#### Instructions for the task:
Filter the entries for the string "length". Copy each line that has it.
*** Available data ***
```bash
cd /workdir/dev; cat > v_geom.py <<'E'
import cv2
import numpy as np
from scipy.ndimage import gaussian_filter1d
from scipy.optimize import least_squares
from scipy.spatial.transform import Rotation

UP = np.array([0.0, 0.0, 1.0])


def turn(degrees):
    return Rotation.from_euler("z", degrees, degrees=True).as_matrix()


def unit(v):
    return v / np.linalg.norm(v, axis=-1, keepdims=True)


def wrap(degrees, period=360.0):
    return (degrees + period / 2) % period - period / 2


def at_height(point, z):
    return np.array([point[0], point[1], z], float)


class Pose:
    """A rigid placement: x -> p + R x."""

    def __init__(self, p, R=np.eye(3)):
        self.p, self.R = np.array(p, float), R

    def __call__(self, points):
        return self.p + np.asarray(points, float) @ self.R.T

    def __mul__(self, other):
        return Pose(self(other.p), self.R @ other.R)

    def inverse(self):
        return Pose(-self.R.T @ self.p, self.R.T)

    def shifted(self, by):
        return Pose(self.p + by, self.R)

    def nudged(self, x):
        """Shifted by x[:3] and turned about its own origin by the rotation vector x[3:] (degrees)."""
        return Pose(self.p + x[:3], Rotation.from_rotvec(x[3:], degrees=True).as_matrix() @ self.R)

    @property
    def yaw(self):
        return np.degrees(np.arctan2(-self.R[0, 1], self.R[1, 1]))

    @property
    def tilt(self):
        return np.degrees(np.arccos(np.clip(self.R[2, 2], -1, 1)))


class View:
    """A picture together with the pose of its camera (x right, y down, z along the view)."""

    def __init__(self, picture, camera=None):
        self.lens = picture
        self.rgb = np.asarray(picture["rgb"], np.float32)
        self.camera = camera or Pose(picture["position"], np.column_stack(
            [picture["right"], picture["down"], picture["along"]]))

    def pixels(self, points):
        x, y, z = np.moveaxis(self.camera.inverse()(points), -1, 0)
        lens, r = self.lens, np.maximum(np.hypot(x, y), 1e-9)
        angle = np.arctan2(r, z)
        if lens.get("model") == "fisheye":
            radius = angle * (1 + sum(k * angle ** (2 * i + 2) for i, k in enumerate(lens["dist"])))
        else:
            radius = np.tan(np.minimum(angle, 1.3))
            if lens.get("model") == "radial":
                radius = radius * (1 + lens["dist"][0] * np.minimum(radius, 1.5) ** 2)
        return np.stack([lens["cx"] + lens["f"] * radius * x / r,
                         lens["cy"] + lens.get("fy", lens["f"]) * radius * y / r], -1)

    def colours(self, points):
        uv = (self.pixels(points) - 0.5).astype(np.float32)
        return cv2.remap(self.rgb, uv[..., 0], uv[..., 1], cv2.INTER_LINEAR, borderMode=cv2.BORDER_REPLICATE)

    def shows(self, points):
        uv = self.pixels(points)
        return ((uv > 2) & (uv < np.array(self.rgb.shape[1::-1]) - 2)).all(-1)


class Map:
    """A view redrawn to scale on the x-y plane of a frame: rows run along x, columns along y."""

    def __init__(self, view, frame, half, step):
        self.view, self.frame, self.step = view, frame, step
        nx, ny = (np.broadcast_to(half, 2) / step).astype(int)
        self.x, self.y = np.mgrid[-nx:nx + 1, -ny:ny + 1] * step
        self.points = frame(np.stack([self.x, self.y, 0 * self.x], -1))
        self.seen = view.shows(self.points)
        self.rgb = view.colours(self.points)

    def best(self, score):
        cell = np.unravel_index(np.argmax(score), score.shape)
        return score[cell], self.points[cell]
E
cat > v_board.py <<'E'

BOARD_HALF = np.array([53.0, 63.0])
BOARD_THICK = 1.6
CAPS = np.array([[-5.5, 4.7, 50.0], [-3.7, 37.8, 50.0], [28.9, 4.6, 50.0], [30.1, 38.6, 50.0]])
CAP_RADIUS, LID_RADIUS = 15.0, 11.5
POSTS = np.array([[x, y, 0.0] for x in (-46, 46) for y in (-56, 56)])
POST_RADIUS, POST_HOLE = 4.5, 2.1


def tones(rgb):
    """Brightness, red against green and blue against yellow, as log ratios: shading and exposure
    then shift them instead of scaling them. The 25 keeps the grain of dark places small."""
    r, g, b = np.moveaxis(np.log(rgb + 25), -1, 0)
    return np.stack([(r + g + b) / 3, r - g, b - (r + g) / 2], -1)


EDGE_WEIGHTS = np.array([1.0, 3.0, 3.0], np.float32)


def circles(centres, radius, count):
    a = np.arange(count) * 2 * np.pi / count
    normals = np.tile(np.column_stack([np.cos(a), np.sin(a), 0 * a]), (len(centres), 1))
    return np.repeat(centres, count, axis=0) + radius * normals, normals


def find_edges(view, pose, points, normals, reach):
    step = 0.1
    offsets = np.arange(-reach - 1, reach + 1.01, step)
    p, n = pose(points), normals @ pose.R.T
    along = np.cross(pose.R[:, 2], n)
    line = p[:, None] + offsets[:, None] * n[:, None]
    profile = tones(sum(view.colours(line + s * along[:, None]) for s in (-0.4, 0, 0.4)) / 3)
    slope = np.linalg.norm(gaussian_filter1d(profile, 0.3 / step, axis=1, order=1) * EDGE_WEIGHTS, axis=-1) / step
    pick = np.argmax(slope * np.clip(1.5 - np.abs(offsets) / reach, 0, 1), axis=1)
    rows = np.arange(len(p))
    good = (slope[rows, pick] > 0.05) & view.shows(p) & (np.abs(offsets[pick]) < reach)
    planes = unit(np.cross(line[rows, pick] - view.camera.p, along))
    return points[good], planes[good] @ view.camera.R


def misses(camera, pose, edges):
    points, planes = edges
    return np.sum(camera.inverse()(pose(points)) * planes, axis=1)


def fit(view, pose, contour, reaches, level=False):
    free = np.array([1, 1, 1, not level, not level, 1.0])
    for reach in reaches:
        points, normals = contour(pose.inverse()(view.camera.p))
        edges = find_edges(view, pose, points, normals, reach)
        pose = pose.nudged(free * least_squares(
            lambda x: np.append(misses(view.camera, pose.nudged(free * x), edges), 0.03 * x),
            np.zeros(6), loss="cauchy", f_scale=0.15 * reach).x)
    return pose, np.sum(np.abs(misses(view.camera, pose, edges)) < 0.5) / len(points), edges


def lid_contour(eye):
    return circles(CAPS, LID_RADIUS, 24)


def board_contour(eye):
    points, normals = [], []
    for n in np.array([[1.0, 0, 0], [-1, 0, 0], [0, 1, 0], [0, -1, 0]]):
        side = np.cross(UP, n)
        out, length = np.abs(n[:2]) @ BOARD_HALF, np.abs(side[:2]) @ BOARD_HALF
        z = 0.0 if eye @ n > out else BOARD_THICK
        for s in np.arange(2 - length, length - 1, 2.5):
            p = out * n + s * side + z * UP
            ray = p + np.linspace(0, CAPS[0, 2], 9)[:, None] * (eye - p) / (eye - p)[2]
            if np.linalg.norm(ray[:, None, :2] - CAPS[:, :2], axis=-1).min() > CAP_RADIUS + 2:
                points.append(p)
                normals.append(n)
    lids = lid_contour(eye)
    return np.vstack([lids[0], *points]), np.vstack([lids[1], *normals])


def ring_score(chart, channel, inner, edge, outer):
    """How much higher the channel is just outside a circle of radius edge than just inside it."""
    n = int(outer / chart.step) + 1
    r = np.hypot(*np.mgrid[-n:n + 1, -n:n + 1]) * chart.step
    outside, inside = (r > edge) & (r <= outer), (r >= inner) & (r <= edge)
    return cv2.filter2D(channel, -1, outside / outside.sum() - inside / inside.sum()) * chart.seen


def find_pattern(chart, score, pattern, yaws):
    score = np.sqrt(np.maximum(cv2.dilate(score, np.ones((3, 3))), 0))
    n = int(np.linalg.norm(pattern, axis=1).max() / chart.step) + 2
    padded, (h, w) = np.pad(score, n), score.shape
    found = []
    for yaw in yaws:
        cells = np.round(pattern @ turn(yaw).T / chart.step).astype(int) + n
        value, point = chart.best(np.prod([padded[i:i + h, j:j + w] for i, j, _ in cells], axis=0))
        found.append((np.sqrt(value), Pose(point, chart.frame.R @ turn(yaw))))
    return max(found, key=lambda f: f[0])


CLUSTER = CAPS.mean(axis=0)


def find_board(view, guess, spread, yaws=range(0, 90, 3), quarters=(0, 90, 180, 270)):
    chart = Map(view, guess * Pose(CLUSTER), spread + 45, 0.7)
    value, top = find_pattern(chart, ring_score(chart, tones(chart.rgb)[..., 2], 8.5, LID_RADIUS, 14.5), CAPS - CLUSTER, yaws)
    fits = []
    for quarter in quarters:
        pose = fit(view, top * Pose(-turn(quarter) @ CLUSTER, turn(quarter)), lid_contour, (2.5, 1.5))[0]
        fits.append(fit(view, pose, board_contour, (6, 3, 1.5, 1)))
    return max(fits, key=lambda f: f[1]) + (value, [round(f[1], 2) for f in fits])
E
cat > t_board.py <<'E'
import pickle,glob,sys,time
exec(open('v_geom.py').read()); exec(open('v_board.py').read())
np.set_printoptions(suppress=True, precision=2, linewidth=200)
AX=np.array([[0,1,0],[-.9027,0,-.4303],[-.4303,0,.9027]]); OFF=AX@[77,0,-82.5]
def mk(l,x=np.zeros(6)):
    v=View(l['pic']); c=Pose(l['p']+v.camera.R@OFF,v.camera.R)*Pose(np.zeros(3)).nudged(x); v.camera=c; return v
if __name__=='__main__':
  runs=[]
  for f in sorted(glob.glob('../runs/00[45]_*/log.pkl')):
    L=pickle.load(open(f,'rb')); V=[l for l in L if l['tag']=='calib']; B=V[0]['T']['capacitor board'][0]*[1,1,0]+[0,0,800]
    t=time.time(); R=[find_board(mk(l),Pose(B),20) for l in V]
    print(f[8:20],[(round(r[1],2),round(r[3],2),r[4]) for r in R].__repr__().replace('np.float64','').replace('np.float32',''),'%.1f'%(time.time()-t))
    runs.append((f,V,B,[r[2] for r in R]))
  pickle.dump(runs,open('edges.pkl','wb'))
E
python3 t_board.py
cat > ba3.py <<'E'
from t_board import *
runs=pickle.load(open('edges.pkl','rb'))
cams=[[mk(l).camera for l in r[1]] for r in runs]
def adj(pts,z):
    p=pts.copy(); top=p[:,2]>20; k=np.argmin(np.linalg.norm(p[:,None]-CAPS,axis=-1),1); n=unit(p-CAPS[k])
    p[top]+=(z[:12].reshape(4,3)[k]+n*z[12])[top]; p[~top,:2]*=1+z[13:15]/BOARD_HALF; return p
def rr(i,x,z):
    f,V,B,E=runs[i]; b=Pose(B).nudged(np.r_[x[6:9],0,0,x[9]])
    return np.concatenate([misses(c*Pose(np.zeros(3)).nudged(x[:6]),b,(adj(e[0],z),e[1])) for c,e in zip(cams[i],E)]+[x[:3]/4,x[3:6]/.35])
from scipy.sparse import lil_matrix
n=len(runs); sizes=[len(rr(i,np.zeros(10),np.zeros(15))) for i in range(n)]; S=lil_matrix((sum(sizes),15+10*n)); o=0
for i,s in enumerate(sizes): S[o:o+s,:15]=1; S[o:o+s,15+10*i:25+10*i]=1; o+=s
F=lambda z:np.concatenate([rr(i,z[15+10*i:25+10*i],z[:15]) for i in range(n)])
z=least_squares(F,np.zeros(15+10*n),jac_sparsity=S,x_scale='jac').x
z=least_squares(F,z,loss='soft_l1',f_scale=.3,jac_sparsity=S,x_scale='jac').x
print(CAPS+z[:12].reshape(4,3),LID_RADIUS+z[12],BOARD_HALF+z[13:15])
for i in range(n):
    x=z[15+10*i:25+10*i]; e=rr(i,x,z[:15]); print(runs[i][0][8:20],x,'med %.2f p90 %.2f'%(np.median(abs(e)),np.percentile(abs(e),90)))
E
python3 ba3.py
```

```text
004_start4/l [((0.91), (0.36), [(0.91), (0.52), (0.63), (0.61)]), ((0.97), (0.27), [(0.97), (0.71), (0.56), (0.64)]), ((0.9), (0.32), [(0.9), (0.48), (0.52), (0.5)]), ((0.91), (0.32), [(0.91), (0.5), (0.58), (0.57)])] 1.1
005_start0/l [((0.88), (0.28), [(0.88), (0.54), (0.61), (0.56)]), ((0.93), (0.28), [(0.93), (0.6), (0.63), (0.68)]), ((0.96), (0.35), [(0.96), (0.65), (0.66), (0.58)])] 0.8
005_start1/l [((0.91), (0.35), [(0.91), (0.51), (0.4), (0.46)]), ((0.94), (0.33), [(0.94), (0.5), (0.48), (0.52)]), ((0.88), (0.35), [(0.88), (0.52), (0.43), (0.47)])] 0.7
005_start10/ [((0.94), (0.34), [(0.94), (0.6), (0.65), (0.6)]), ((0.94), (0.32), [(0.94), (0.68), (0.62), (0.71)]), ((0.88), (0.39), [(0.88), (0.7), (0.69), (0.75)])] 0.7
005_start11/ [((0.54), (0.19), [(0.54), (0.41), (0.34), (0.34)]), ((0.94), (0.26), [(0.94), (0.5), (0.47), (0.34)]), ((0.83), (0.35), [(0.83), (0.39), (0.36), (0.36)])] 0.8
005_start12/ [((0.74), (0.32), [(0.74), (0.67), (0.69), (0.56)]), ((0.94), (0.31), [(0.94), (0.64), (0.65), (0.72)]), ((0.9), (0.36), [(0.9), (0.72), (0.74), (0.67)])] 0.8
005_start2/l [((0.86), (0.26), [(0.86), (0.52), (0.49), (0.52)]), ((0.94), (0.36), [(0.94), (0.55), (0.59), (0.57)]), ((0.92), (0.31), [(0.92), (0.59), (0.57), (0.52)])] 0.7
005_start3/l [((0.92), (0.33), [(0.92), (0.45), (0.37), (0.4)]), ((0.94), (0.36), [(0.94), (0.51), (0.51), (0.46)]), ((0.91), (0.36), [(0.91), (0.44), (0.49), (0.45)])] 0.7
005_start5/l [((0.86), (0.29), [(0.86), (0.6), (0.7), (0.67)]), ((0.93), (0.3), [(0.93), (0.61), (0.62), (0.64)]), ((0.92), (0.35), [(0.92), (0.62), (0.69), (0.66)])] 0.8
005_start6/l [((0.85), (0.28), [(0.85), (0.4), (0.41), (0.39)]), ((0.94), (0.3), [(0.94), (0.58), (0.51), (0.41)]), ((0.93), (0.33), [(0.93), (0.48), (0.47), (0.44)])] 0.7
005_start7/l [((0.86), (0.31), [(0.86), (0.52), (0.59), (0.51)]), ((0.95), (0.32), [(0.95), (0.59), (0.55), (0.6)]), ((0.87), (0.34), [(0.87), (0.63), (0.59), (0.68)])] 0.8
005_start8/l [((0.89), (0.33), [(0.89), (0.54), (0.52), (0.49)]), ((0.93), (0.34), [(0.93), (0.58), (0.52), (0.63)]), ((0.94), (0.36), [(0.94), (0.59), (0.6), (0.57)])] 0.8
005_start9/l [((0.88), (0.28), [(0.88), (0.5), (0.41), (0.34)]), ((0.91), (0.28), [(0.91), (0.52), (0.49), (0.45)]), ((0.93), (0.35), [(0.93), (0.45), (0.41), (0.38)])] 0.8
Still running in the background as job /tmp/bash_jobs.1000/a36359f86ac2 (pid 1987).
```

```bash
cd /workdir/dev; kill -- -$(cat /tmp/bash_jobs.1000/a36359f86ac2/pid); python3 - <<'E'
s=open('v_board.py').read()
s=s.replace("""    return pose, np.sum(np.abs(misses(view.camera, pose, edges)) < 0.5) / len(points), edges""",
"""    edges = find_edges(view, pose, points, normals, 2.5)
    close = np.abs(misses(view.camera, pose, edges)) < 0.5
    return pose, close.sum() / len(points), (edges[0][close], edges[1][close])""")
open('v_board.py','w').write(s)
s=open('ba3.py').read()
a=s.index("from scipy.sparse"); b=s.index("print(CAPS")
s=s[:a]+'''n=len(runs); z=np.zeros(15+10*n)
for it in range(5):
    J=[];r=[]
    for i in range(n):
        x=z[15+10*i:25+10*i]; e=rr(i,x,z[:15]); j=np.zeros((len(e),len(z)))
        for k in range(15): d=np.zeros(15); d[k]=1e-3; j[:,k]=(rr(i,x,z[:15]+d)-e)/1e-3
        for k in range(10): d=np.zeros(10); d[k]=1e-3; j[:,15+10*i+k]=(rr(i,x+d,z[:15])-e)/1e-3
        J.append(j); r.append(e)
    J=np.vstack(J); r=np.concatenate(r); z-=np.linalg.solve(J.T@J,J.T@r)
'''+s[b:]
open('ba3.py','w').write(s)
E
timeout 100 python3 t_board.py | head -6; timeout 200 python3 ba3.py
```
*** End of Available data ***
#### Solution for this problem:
        out, length = np.abs(n[:2]) @ BOARD_HALF, np.abs(side[:2]) @ BOARD_HALF
        for s in np.arange(2 - length, length - 1, 2.5):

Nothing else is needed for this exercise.